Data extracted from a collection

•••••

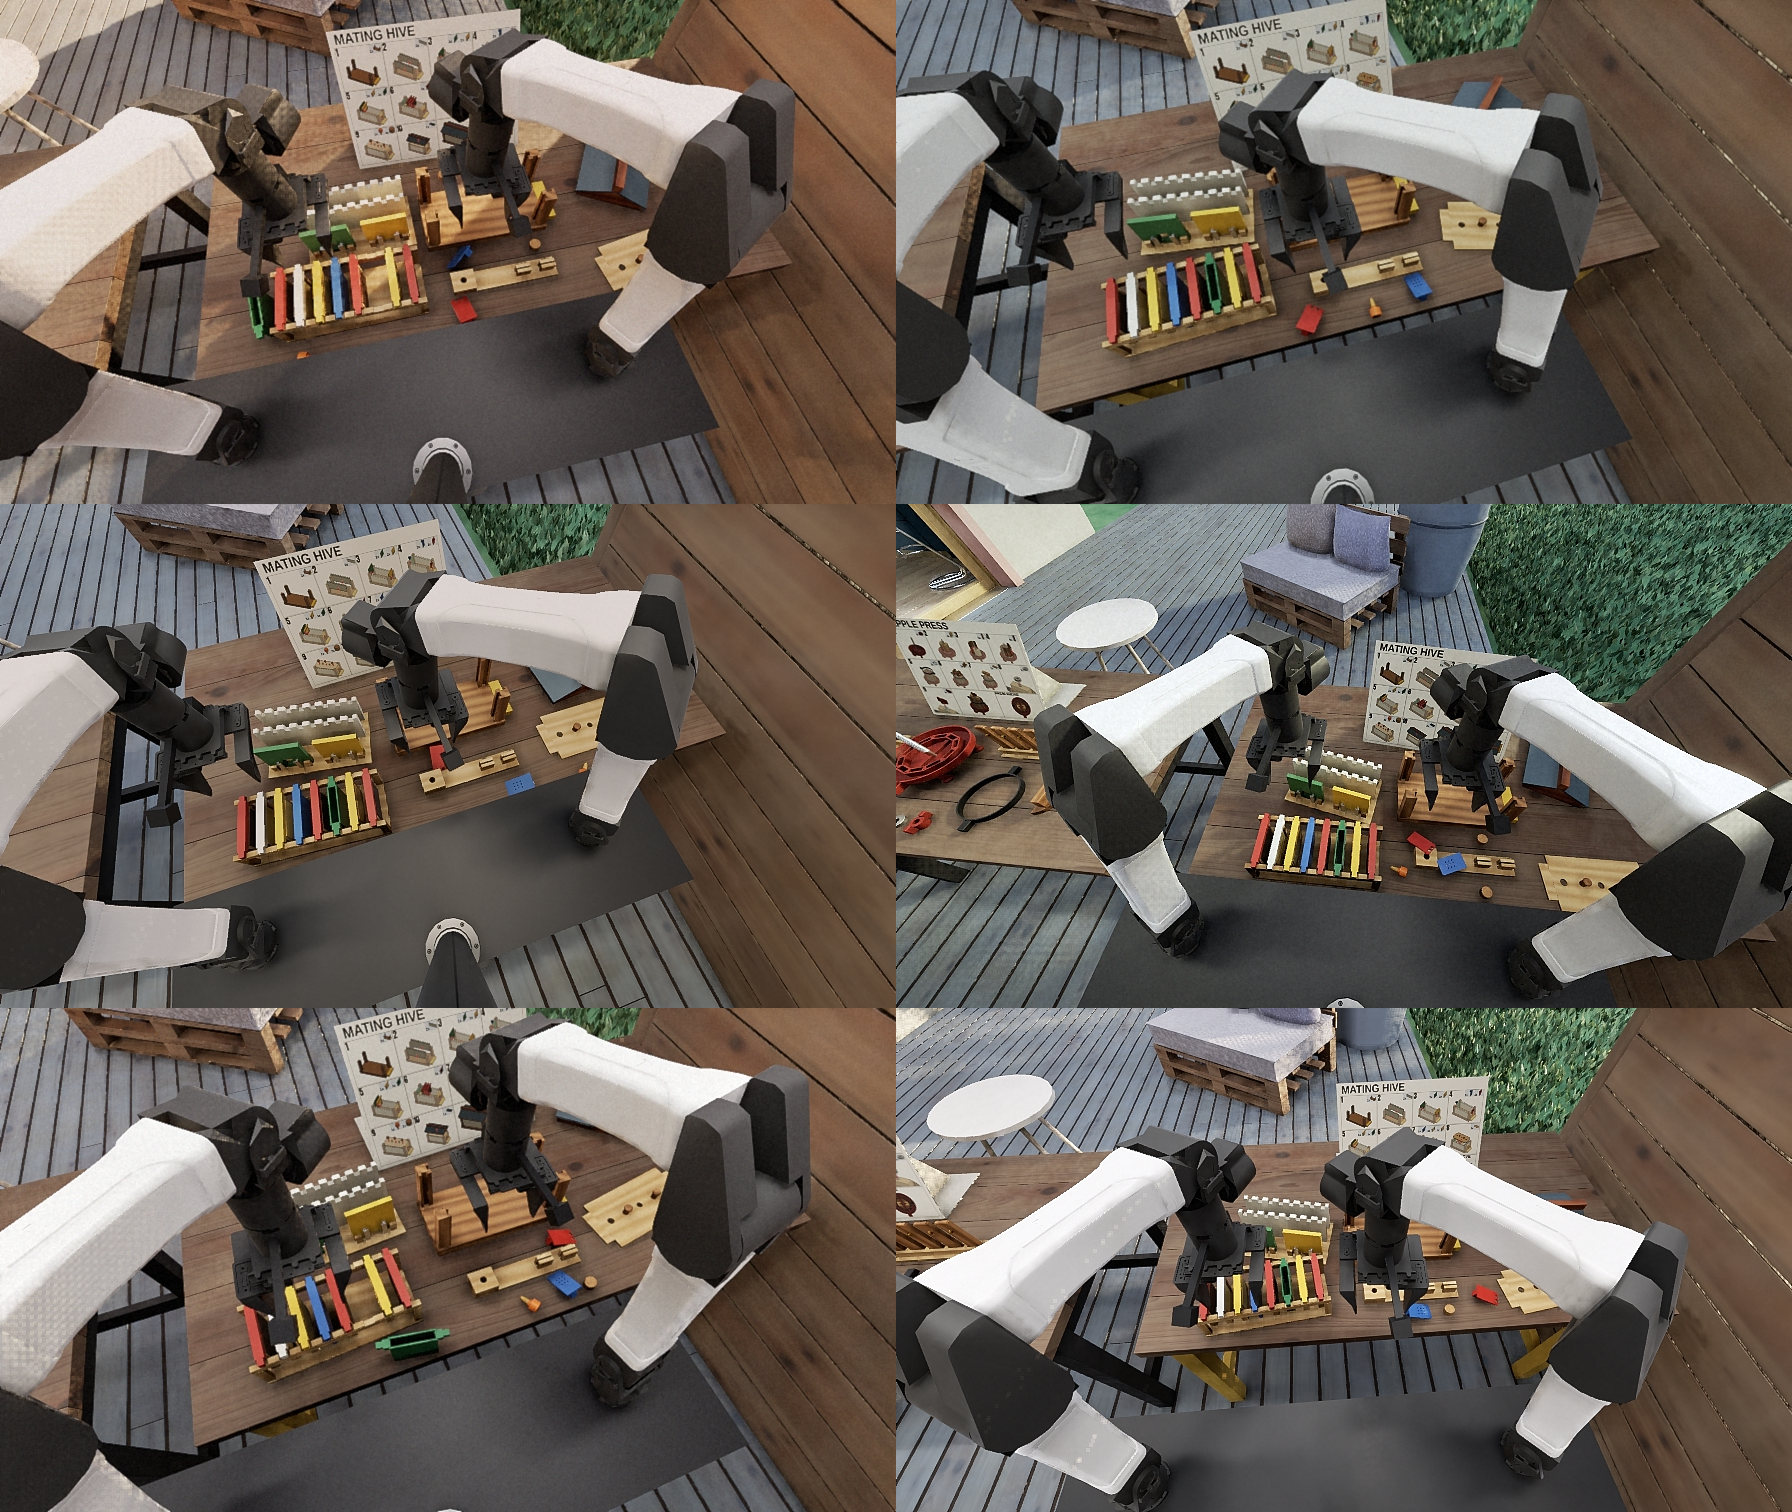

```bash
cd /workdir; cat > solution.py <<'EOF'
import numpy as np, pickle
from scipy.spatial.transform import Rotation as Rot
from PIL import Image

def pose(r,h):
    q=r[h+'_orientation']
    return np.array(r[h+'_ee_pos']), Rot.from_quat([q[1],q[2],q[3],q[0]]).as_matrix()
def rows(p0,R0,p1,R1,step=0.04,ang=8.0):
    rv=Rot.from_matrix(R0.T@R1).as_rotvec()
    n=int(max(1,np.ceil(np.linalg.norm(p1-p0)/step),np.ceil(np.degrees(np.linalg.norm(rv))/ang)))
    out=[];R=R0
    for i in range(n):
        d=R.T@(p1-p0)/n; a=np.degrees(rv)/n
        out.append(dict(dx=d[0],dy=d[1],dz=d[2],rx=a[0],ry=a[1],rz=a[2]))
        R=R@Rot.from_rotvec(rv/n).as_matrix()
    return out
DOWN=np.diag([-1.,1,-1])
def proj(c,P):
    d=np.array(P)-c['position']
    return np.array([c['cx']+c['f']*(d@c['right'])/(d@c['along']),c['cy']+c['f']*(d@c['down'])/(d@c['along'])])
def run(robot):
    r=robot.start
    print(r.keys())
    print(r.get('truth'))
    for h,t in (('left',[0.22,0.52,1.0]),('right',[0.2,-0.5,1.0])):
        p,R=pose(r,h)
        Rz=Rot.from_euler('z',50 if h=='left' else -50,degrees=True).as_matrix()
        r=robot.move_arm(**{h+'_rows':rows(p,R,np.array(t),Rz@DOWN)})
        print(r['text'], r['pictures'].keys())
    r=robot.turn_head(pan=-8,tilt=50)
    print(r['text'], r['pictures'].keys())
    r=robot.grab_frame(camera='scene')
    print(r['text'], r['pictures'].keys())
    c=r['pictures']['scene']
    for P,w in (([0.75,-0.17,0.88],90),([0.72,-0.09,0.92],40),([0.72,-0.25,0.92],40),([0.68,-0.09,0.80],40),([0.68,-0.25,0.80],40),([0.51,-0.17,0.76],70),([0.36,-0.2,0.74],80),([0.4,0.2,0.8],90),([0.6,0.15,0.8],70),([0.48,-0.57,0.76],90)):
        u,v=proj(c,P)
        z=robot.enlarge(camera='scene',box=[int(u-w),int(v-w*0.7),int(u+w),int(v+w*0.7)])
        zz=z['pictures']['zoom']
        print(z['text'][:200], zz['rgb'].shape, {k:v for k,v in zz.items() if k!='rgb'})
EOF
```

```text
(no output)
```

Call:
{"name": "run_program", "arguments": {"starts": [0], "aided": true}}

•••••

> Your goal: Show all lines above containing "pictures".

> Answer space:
        print(r['text'], r['pictures'].keys())
    print(r['text'], r['pictures'].keys())
    print(r['text'], r['pictures'].keys())
    c=r['pictures']['scene']
        zz=z['pictures']['zoom']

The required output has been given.